Rapidly, sensitively and reliably monitoring trace organochlorine pesticides with a self-supported fluorine-functionalized covalent organic framework membrane in water

Abstract

Rapid, sensitive, and reliable analysis of trace organic pollutants such as organochlorine pesticides (OCPs) in aqueous matrices is critical for water quality assessment. In this study, a self-supported fluorine-functionalized covalent organic framework membrane (F-COF membrane) was fabricated via bottom-up functionalization modification at room temperature and employed as a solid-phase microextraction (SPME) coating for the enrichment and determination of trace OCPs in water.
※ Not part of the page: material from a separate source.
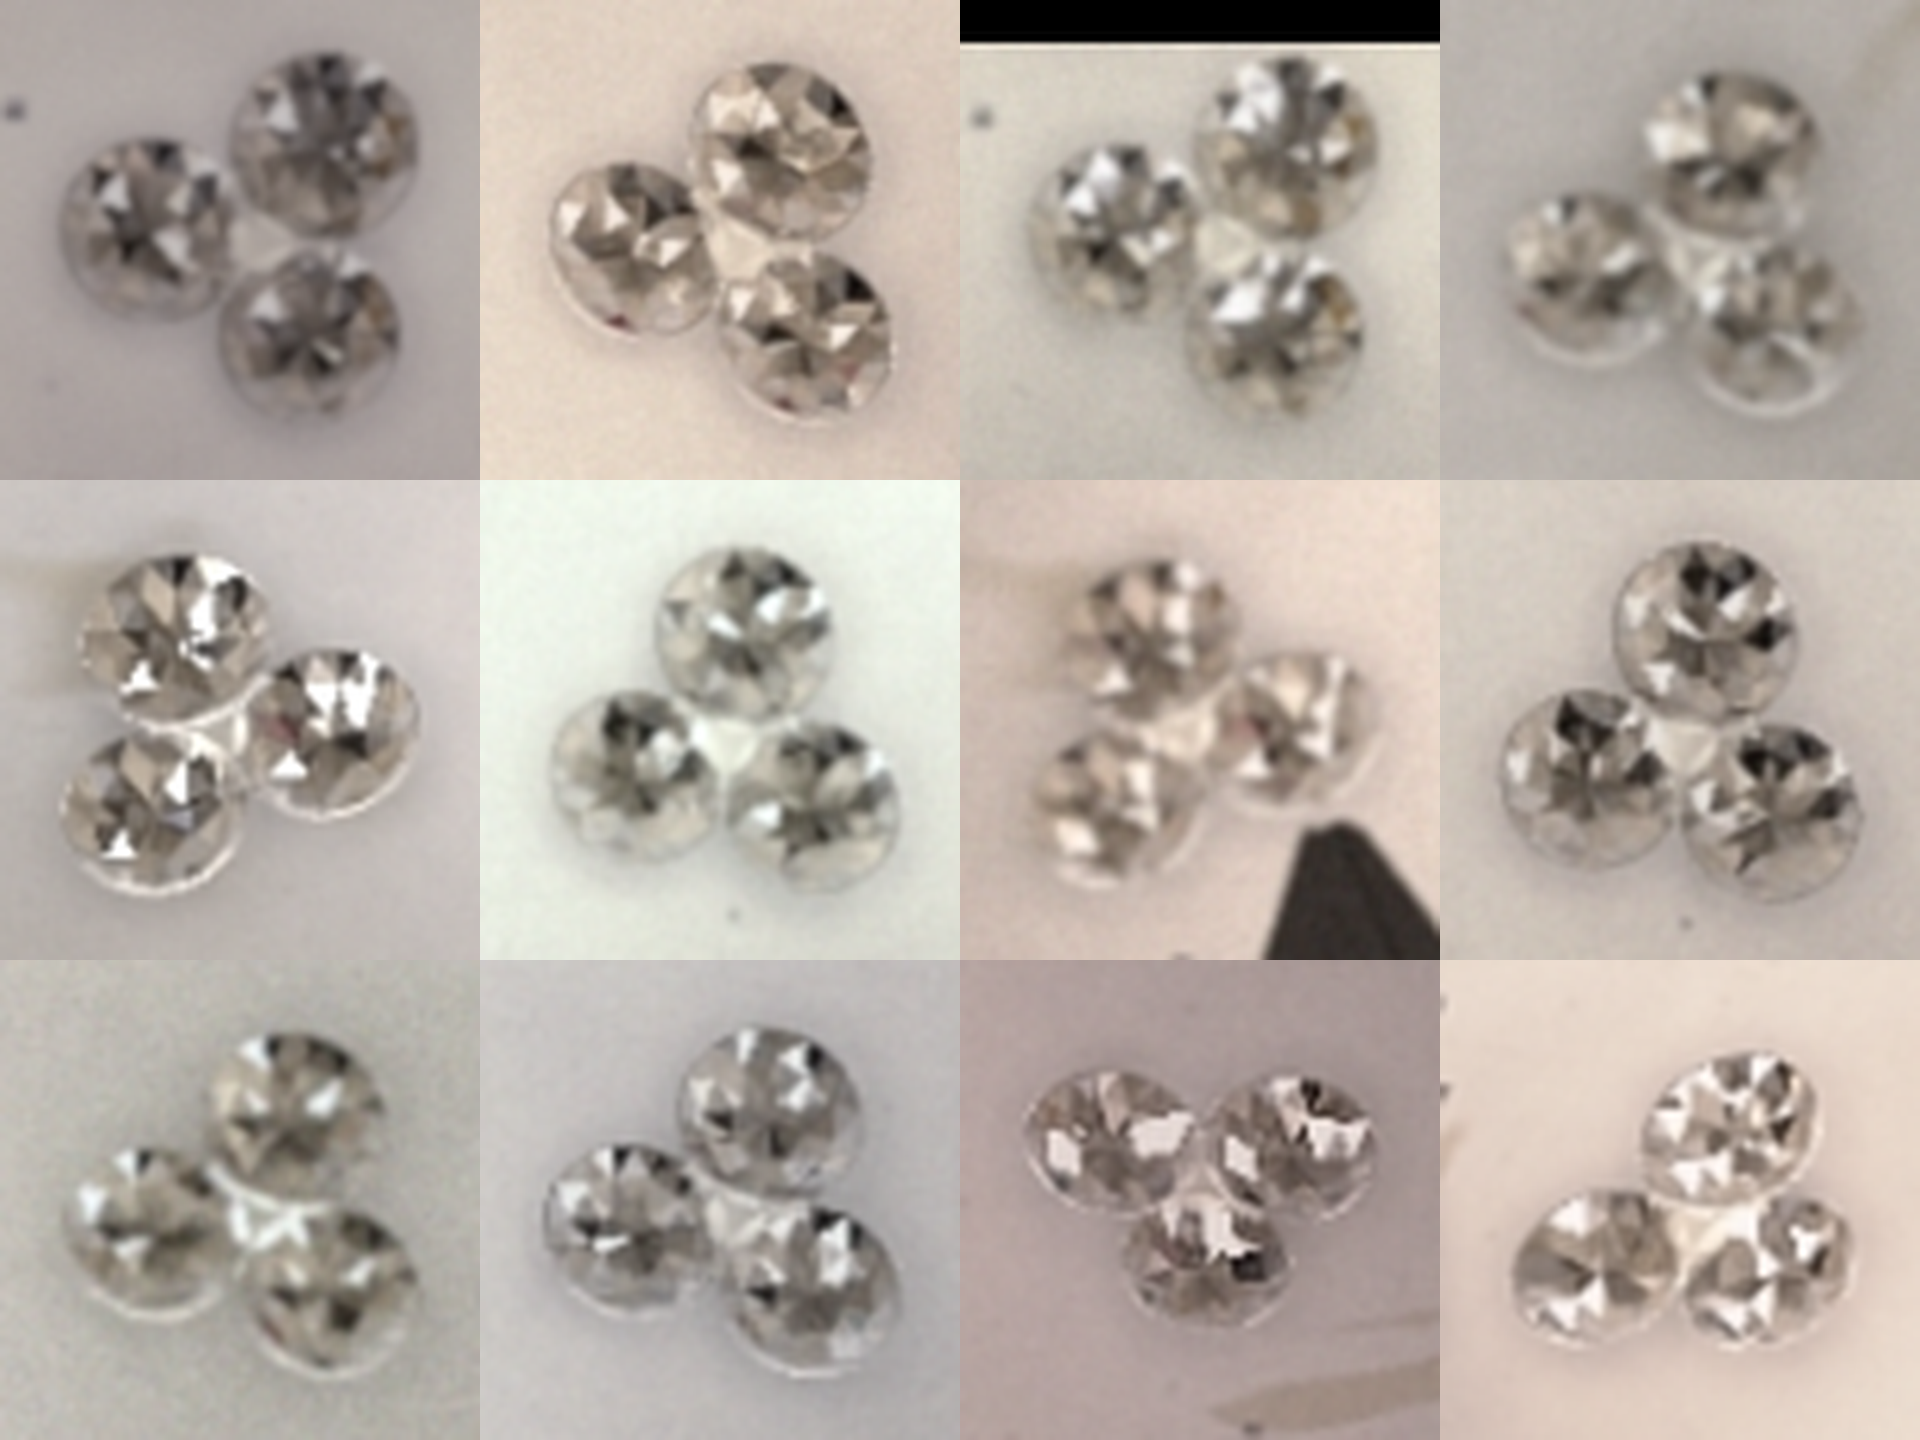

The as-synthesized F-COF membrane exhibited a large specific surface area (482.58 m² g⁻¹), superhydrophobicity, abundant surface functional groups (e.g., –CN–, –F, and –NH₂), and excellent stability. Under optimized conditions, the F-COF-based SPME coating achieved superior performance in enriching 20 trace OCPs, with enrichment factors (EFs) as high as 2527–6120, along with outstanding reusability (over 180 extraction cycles). These performance metrics outperformed those of most previously reported SPME coating materials. The efficient enrichment mechanism of the F-COF membrane toward trace OCPs was attributed to the synergistic effects of hydrophobic interaction, halogen bonding, π–π stacking, and size-matching effects. Subsequently, the developed F-COF-based direct immersion solid-phase microextraction coupled with gas chromatography-mass spectrometry (F-COF-DI-SPME-GC/MS) method demonstrated good linearity over the concentration range of 0.1–5000 ng L⁻¹, ultra-low limits of detection (LODs, 0.001–0.065 ng L⁻¹), and high precision, making it suitable for the determination of trace OCPs in water samples. Furthermore, the application of this method to the analysis of real water samples (lake water, river water, and seawater) revealed excellent matrix interference resistance. Satisfactory recoveries were obtained in the range of 86.15–111.14% with relative standard deviations (RSDs) <9.60%, indicating that the proposed F-COF-DI-SPME-GC/MS method is well-suited for the accurate monitoring of OCPs in various real aqueous matrices.